Stormo v. City of Sioux Falls et al
ORDER granting in part and denying in part 84 Motion to Deem Requests for Admissions Admitted. Signed by US Magistrate Judge Veronica L. Duffy on 8/14/2015. (CG)
UNITED STATES DISTRICT COURT
DISTRICT OF SOUTH DAKOTA
CITY OF SIOUX FALLS, R. SHAWN
TORNOW, DAVE MUNSON, MIKE
HUETHER, PAT KNEIP, DOUG
BARTHEL, JOHN DOE,
ORDER ON PLAINTIFF’S
MOTION TO HAVE REQUESTS
[DOCKET NO. 84]
This matter is before the court on plaintiff Eric Stormo’s second amended
complaint alleging claims against defendants under various theories. See
Docket No. 34. Following the district court’s resolution of an earlier motion to
compel by Mr. Stormo (see Docket No. 60 resolving motion at Docket No. 30),
Mr. Stormo now files another motion seeking to have the court deem certain
requests to admit admitted by defendants, or compelling defendants to file
supplemental responses to Mr. Stormo’s requests. See Docket No. 84. This
motion was referred to this magistrate judge by the Honorable Karen E.

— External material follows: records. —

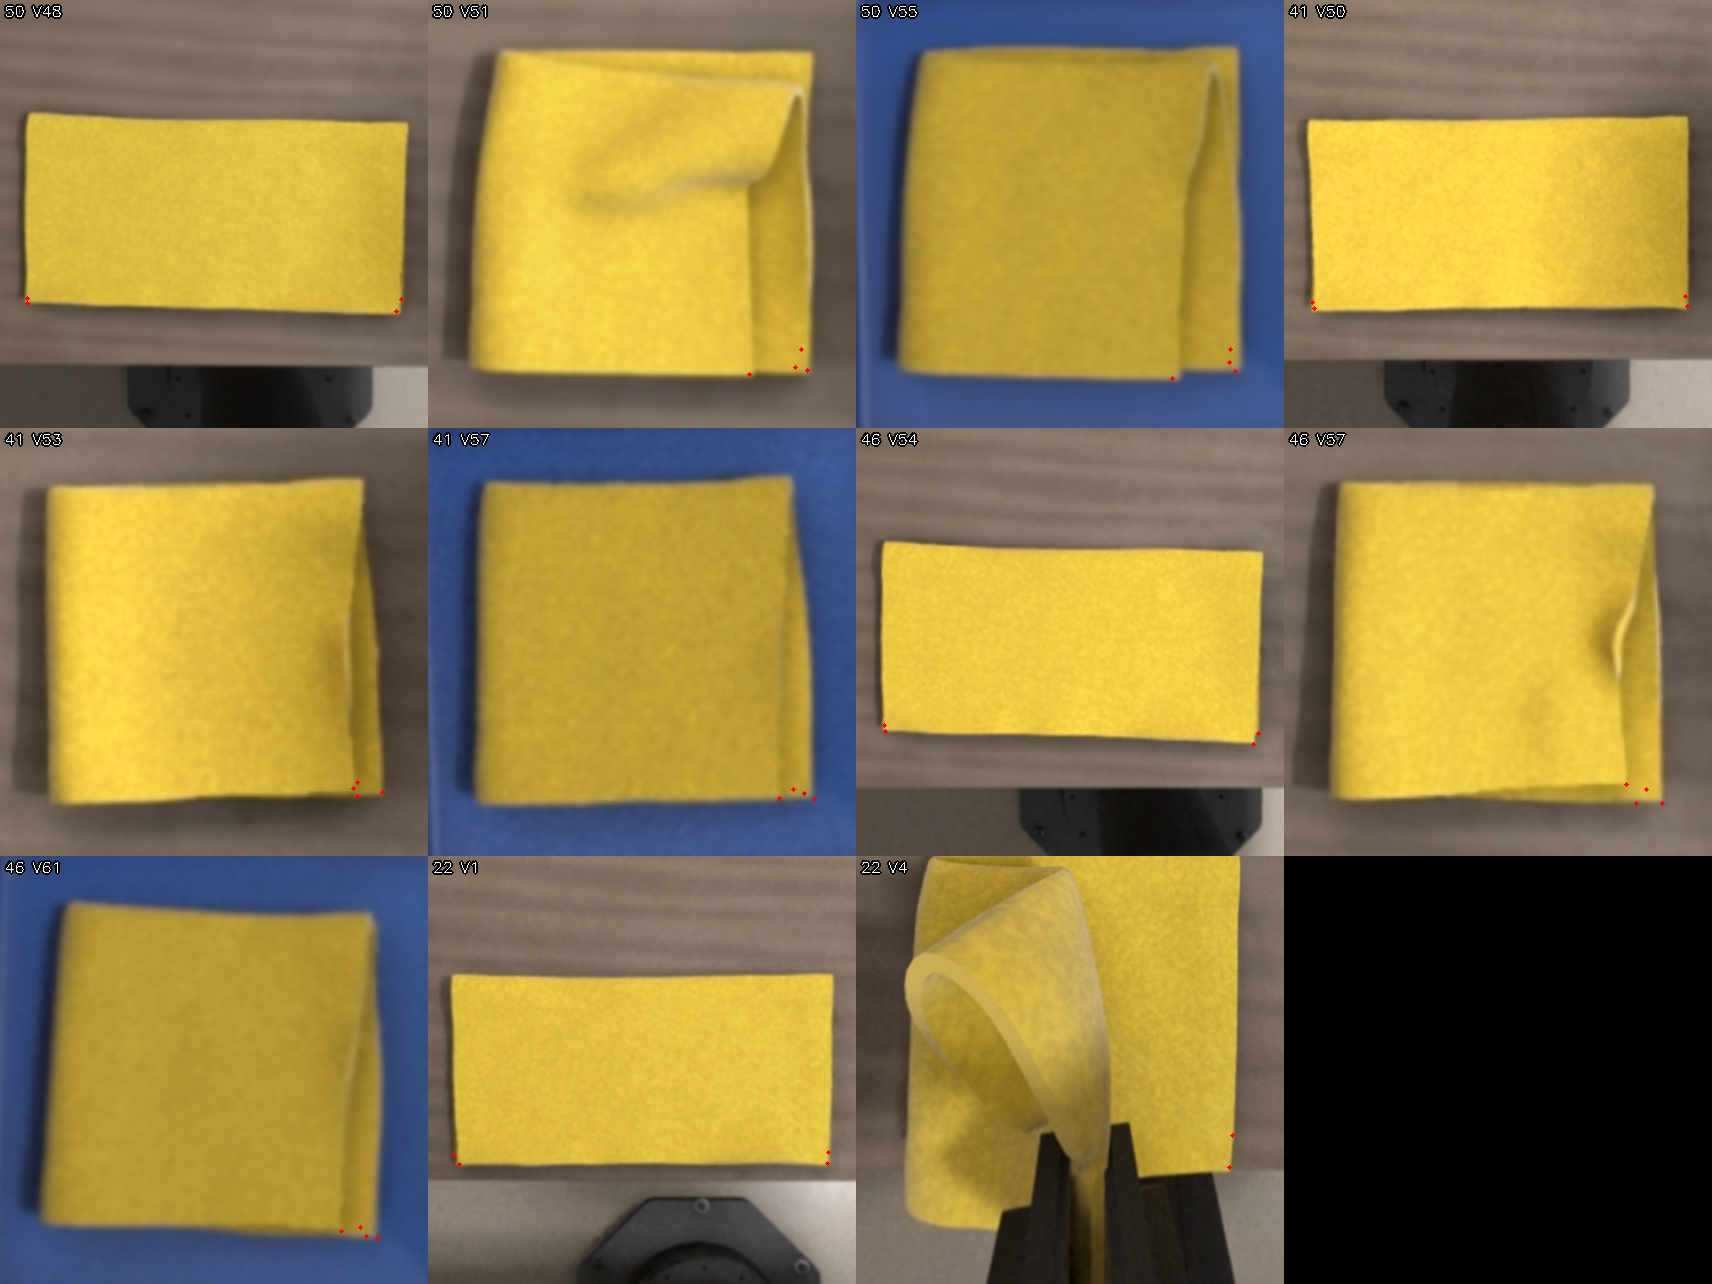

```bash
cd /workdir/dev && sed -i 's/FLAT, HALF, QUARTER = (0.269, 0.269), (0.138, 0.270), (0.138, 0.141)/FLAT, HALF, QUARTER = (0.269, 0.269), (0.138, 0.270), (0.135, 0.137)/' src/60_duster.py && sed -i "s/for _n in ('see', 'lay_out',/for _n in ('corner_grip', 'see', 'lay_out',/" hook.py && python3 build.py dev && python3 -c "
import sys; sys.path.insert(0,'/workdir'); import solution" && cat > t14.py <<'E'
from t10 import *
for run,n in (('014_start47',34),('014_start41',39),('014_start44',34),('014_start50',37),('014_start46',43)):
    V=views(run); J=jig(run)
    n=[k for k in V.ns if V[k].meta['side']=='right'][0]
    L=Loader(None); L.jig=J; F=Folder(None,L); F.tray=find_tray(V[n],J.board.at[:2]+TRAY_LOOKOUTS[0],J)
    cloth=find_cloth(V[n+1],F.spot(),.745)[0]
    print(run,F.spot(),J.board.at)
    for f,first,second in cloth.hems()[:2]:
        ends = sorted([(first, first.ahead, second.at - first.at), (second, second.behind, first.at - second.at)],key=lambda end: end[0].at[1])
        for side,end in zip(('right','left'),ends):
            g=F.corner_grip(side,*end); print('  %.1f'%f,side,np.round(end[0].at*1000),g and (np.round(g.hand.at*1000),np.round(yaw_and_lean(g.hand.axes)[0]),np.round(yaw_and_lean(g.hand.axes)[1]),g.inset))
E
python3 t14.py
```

Schreier, district judge, pursuant to 28 U.S.C. § 636(b)(1)(A) and Judge
Schreier’s October 16, 2014 standing order.
Rule 36 of the Federal Rules of Civil Procedure provides a party may
serve on any other party a written request to admit, for purposes of the
pending action only, the truth of any matters within the scope of Rule 26(b)(1)
relating to: (A) facts, the application of law to fact, or opinions about either;
and (B) the genuineness of any described documents. See FED. R. CIV. P.
36(a)(1). Responses to requests to admit may be signed by the party or their
attorney, but must be signed by one of them. See FED. R. CIV. P. 36(a)(3).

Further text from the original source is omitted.